RENO, Nev. — Democratic Presidential candidate Pete Buttigieg canceled an appearance with a local voter group yesterday after spinning out into a bad, six-hour drug trip, reportedly due to some CBD oil a staffer gave him for his nerves.
“He gets nervous sometimes when talking to voters,” Elaine Sutton, the now-fired staffer, said. “So I gave him a few drops of CBD oil to help calm him down. The next thing I know, he’s taking off his shirt and barricading himself in a diner bathroom.
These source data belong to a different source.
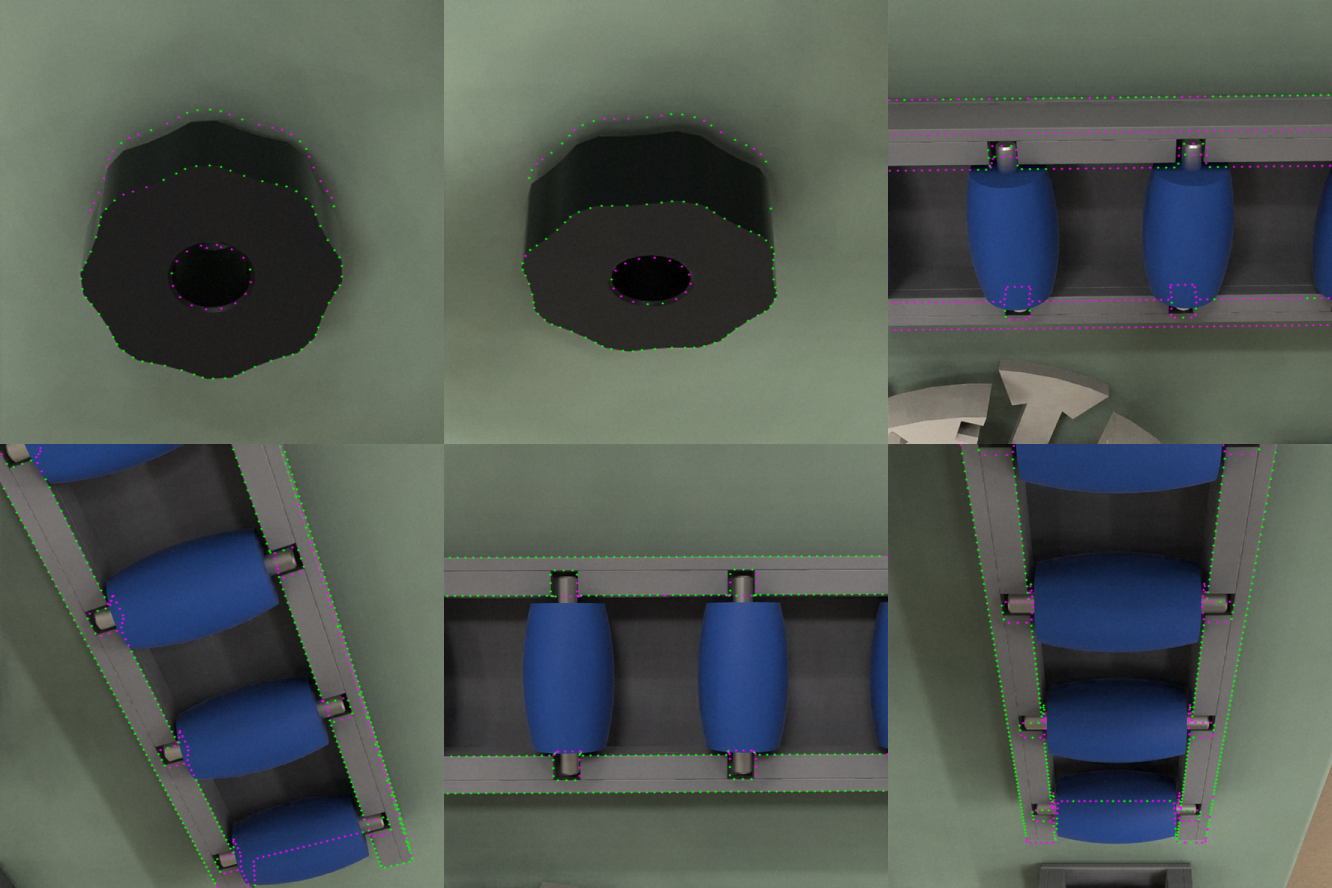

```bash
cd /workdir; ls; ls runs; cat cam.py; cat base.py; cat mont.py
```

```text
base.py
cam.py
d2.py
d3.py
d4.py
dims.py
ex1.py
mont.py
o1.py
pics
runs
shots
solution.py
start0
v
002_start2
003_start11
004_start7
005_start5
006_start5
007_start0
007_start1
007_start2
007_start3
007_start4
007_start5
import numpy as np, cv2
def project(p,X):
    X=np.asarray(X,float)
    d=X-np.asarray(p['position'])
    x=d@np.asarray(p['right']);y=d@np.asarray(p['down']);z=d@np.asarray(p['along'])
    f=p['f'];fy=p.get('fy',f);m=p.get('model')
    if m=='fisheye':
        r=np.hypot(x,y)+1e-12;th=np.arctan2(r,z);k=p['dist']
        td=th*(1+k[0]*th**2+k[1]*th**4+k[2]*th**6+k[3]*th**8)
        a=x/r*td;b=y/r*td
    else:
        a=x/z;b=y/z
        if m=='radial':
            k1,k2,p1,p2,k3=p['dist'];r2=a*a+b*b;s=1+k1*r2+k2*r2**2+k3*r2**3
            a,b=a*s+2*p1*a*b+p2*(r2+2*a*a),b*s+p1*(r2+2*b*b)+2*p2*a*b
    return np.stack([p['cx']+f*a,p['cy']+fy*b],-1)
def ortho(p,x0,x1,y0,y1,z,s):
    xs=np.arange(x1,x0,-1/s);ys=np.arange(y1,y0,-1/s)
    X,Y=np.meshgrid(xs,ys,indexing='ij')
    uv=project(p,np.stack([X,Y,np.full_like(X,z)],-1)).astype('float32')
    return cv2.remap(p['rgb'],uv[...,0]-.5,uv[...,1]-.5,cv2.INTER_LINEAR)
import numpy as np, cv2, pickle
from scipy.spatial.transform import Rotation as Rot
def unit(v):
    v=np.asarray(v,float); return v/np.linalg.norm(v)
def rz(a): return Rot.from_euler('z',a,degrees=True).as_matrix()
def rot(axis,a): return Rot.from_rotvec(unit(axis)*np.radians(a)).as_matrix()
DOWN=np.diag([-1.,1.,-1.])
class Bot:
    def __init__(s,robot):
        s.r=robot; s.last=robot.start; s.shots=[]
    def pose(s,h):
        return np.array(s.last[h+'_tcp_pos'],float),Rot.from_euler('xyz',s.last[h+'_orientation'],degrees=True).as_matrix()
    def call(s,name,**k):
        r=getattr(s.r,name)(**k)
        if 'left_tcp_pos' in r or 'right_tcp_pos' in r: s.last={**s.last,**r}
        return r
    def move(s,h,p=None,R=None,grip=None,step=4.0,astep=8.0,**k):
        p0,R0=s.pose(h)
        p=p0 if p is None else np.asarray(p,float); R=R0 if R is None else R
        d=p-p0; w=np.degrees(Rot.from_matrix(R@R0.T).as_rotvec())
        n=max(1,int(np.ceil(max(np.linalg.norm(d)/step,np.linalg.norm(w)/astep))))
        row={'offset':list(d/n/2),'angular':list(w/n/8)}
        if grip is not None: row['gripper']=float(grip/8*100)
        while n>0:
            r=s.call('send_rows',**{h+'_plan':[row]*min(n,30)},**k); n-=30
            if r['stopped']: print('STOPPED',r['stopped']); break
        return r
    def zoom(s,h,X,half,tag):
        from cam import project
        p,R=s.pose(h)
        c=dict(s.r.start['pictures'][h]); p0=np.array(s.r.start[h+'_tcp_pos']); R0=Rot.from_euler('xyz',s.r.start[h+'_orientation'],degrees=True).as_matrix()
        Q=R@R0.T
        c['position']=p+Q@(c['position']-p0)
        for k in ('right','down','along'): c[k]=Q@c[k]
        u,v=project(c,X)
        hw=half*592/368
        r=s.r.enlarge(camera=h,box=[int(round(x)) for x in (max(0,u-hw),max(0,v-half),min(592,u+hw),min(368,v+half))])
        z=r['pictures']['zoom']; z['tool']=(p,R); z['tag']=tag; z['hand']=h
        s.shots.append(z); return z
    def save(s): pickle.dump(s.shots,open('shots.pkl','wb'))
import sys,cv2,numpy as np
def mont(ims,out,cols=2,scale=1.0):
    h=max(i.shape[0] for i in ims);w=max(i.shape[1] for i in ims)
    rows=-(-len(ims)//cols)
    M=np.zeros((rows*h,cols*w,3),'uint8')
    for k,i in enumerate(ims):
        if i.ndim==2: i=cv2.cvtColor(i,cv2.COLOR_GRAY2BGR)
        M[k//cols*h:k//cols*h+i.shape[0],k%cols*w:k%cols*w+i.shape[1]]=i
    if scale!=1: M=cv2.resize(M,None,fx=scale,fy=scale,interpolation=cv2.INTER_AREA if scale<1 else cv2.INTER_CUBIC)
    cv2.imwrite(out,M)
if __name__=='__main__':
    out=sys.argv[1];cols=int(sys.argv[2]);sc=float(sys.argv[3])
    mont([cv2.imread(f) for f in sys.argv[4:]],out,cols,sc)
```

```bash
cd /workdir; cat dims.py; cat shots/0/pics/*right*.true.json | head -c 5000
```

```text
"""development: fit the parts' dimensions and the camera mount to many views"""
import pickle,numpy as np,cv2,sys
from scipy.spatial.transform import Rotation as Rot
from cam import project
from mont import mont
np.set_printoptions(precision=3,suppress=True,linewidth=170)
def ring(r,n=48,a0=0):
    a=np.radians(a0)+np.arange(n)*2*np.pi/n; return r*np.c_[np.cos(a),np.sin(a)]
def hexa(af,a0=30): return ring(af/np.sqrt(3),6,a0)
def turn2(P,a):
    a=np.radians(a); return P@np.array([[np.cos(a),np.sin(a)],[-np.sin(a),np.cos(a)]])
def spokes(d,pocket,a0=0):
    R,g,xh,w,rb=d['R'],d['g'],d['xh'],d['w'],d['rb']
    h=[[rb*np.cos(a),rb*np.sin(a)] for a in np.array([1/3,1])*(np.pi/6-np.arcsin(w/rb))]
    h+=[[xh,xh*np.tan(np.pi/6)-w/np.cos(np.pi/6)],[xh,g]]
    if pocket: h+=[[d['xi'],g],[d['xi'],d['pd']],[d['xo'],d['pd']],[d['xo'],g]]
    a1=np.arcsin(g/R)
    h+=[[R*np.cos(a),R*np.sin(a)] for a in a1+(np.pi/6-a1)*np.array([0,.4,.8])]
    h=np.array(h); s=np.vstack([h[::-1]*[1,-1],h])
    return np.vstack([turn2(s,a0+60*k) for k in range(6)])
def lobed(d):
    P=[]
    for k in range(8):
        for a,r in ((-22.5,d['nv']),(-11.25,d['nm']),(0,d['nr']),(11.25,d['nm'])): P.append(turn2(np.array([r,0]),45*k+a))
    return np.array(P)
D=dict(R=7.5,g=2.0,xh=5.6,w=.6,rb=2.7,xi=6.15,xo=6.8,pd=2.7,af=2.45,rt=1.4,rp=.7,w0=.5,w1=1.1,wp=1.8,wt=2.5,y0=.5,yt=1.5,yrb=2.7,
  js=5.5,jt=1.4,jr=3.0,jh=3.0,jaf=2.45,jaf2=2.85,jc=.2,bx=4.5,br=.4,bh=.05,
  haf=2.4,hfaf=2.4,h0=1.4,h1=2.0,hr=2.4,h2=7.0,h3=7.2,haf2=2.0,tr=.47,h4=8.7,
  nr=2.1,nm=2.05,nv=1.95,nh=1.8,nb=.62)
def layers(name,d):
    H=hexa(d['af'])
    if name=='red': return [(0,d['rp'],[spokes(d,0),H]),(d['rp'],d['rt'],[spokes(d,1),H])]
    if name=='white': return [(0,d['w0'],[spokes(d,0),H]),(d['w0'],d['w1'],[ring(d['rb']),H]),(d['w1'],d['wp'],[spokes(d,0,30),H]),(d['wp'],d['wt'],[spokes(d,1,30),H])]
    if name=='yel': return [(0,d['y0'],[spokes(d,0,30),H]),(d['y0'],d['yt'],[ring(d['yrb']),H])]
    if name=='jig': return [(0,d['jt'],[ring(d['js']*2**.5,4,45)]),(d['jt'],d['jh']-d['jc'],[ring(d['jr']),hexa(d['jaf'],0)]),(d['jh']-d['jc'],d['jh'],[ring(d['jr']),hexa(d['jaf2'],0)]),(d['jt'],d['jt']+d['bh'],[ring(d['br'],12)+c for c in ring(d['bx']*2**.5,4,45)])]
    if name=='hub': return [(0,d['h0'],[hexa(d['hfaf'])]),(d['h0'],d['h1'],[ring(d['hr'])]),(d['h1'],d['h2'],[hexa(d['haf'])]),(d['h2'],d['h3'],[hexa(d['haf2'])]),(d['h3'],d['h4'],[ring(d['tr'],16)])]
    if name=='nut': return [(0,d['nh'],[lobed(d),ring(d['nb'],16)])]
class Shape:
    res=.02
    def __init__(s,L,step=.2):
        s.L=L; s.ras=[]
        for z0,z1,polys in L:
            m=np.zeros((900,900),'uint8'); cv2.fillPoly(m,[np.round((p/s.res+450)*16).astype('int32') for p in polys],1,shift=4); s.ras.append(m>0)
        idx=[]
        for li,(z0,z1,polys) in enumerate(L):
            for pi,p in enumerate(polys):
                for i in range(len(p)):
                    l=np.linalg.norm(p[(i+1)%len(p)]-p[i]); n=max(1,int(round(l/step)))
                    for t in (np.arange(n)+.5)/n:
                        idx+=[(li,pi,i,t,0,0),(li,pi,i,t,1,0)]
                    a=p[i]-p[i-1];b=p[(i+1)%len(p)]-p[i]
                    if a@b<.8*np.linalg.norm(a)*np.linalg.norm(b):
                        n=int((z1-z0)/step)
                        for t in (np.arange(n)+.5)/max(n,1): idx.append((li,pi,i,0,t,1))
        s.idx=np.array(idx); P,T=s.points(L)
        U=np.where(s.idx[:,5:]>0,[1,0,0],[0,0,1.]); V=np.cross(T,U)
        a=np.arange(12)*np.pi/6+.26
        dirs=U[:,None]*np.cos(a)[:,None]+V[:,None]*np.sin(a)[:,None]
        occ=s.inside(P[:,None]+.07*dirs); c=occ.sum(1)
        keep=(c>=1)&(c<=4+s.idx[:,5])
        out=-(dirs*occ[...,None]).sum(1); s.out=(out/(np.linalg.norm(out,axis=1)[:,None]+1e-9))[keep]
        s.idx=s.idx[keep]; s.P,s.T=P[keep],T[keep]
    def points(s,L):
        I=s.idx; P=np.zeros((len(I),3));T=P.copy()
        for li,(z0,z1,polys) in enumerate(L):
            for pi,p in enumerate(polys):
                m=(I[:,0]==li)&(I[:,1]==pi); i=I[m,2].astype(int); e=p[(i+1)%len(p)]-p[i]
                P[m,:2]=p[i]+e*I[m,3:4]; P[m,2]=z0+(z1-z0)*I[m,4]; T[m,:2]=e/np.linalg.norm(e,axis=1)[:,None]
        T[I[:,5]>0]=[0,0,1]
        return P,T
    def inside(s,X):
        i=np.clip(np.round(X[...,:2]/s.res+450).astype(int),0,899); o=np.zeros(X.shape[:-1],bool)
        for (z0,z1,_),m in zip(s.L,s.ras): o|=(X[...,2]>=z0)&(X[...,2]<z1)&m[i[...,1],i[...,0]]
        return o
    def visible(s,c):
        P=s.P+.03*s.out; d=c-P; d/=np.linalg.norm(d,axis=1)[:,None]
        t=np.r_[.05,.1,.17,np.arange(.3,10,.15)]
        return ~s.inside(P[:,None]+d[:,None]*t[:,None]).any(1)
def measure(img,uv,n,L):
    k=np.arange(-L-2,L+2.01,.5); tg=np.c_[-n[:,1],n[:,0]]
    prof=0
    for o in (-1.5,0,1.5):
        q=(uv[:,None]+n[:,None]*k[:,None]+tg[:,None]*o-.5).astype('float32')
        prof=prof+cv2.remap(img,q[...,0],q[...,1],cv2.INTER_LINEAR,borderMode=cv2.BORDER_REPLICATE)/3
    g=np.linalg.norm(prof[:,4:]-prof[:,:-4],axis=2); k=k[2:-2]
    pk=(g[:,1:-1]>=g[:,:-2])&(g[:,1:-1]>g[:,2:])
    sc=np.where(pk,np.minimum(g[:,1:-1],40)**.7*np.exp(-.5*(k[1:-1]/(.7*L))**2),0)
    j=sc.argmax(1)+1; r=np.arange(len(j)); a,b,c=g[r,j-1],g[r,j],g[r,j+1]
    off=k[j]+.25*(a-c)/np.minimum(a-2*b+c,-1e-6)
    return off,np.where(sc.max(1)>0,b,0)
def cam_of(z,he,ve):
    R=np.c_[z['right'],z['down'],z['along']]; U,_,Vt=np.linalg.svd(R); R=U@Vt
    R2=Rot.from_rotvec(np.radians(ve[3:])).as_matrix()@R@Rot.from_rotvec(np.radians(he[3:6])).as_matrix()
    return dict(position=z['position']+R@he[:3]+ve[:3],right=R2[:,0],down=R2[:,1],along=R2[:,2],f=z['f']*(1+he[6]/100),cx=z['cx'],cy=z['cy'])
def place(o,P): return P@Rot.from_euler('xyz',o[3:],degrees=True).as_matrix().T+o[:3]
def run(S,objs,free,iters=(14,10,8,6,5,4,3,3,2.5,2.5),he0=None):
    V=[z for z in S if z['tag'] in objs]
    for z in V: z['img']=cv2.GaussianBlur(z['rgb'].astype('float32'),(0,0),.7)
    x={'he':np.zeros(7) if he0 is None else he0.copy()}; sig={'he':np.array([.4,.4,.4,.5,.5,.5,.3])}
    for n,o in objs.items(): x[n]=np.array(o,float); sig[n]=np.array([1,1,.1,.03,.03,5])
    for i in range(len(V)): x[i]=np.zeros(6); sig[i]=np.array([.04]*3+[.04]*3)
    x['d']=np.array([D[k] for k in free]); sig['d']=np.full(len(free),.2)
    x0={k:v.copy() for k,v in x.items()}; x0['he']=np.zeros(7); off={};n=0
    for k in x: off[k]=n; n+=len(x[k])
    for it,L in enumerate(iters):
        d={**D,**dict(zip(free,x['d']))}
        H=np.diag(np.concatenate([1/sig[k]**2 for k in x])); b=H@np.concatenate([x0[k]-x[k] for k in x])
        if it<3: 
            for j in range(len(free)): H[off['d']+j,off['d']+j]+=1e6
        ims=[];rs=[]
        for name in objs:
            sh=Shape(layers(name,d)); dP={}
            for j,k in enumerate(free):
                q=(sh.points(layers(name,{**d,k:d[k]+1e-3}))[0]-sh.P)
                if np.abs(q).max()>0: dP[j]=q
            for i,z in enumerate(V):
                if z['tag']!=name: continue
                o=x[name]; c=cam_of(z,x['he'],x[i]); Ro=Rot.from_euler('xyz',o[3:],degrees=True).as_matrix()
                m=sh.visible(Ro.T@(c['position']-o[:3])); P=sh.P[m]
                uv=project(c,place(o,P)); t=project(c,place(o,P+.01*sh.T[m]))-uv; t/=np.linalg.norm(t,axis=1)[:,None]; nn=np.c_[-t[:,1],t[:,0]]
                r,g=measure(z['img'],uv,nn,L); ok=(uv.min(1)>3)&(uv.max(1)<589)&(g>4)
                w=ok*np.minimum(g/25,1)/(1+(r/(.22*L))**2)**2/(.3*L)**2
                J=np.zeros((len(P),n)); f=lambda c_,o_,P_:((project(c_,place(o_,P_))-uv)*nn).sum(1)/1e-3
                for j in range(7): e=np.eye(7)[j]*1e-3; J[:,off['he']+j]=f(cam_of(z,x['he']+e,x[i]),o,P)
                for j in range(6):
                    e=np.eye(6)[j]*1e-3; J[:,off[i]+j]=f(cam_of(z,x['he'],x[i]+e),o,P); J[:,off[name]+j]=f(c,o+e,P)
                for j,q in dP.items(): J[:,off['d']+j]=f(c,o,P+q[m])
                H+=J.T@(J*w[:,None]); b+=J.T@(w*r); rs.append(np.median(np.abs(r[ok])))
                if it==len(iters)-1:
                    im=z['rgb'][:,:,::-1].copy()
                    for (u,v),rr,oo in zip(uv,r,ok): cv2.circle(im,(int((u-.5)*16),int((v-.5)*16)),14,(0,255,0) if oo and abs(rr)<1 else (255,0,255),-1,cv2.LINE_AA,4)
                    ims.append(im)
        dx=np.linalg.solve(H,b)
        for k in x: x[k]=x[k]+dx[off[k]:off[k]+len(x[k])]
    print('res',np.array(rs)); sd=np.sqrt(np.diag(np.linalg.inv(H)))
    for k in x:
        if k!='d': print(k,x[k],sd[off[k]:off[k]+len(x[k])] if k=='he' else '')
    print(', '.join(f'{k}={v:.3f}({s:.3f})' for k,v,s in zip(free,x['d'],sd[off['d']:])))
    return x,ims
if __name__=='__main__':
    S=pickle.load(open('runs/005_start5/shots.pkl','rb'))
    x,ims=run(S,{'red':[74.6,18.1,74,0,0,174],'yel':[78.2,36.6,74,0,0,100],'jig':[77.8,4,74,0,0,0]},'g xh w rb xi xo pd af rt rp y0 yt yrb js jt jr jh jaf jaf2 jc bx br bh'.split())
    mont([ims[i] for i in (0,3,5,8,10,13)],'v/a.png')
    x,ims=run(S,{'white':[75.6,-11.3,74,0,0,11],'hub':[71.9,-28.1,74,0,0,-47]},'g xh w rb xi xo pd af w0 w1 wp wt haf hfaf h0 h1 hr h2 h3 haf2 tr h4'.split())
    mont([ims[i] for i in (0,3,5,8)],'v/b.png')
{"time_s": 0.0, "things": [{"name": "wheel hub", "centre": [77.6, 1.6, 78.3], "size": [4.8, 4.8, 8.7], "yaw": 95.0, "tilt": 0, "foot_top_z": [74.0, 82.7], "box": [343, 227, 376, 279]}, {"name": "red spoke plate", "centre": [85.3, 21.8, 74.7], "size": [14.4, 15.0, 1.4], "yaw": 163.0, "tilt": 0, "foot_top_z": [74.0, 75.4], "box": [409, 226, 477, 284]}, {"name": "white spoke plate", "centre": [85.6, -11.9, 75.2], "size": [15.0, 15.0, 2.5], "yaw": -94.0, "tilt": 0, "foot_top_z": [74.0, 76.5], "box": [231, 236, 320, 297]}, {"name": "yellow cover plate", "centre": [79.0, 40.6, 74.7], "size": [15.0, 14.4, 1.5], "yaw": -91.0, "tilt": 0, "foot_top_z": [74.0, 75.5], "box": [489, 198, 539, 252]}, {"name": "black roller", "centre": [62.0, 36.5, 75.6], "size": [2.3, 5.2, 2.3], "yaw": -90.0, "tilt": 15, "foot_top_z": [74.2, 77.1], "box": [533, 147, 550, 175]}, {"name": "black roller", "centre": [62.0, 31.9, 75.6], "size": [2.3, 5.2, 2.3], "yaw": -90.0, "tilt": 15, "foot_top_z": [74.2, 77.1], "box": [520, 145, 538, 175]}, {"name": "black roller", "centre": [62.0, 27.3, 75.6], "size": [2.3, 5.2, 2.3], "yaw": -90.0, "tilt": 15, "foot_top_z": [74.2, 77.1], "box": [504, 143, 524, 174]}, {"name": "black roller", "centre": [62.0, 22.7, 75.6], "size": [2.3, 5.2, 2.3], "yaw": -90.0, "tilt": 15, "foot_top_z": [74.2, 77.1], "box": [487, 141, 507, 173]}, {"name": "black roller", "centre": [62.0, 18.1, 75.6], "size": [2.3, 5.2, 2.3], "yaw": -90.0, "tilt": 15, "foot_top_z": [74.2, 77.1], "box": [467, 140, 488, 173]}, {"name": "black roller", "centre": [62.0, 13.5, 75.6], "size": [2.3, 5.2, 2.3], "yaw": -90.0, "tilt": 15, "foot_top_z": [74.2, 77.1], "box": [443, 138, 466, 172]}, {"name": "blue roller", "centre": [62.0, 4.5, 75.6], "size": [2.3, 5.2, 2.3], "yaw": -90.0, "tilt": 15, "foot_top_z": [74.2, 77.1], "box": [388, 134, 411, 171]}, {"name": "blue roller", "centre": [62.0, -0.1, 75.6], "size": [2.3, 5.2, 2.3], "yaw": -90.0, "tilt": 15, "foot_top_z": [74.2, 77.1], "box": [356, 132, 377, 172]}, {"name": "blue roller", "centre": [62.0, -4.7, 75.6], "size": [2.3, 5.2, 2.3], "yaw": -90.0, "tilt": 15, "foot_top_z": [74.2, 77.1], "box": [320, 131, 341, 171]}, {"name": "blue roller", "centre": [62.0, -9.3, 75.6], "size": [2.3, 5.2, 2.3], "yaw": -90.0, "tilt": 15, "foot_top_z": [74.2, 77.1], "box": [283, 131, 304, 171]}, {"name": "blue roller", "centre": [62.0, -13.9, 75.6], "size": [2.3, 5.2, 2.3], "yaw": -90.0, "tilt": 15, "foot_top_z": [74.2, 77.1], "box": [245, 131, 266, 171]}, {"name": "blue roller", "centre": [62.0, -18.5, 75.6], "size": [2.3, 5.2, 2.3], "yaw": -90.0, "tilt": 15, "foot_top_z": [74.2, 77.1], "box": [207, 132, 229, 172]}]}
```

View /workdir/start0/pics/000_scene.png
I don’t get it — if anything, it should’ve just made him kind of tired, or maybe helped with any inflammation he might have.”
Fellow Buttigieg staffers quickly flew into “disaster mode,” telling the locals that the candidate had come down with the flu.
“You can’t give that man more than peppermint tea,” staffer Wallace Hill said. “When we finally got the door open, he was huddled in the corner, drenched in sweat and repeating to himself, ‘I’m the president, I’m the president.’ Luckily, I’d been to Bonnaroo once and knew what to do: we whisked him back to his hotel, gave him some warm milk, and put on his DVD copy of ‘Minions’ until he finally fell asleep. ”
For his part, Buttigieg claimed he didn’t know what CBD oil was when he took it.
“It was in a little dropper. I thought it was like, lavender… or maybe that stuff you feed baby birds,” Buttigieg said. “I did not realize I was taking a hard-core hallucinogen. For a few hours there, I was convinced I was still mayor of that shit hole in Indiana. I don’t know what I’m going to do when I give myself a urine test next week — I might have to fire myself.”
Buttigieg’s campaign is working hard to ensure nothing like this happens again, putting child locks on the staff medicine cabinet and hiring a food taster for any pastas made with cooking wine.